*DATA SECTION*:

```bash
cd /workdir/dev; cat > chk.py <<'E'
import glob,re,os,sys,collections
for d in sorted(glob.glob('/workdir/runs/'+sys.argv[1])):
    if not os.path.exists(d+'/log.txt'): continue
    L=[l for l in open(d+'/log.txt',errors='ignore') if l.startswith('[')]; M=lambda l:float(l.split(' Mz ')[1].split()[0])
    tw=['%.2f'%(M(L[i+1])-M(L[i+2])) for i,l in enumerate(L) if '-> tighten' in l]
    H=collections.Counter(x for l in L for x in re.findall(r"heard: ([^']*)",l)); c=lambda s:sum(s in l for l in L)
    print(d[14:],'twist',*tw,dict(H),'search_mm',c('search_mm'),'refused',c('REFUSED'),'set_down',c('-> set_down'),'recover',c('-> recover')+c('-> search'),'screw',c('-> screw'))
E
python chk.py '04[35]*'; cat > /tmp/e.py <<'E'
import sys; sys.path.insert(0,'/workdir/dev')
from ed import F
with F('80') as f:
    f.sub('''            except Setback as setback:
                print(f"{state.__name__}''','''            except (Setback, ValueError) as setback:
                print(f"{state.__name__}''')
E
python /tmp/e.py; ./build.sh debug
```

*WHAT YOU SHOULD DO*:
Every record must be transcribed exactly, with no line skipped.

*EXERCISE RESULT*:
```bash
cd /workdir/dev; cat > chk.py <<'E'
import glob,re,os,sys,collections
for d in sorted(glob.glob('/workdir/runs/'+sys.argv[1])):
    if not os.path.exists(d+'/log.txt'): continue
    L=[l for l in open(d+'/log.txt',errors='ignore') if l.startswith('[')]; M=lambda l:float(l.split(' Mz ')[1].split()[0])
    tw=['%.2f'%(M(L[i+1])-M(L[i+2])) for i,l in enumerate(L) if '-> tighten' in l]
    H=collections.Counter(x for l in L for x in re.findall(r"heard: ([^']*)",l)); c=lambda s:sum(s in l for l in L)
    print(d[14:],'twist',*tw,dict(H),'search_mm',c('search_mm'),'refused',c('REFUSED'),'set_down',c('-> set_down'),'recover',c('-> recover')+c('-> search'),'screw',c('-> screw'))
E
python chk.py '04[35]*'; cat > /tmp/e.py <<'E'
import sys; sys.path.insert(0,'/workdir/dev')
from ed import F
with F('80') as f:
    f.sub('''            except Setback as setback:
                print(f"{state.__name__}''','''            except (Setback, ValueError) as setback:
                print(f"{state.__name__}''')
E
python /tmp/e.py; ./build.sh debug
```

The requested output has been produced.